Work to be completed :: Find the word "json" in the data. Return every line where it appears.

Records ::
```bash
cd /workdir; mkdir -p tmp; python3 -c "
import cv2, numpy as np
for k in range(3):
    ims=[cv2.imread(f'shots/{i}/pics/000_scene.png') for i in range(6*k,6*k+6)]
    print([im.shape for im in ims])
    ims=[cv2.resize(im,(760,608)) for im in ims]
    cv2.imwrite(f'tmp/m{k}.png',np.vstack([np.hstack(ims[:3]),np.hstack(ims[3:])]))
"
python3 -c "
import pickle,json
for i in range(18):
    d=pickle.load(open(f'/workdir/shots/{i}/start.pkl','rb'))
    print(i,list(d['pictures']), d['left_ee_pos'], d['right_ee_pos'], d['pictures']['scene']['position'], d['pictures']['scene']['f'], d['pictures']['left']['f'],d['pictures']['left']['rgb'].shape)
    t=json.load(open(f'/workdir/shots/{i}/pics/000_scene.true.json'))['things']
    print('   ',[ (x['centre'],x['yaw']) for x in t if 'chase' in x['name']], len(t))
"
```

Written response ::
import pickle,json
    t=json.load(open(f'/workdir/shots/{i}/pics/000_scene.true.json'))['things']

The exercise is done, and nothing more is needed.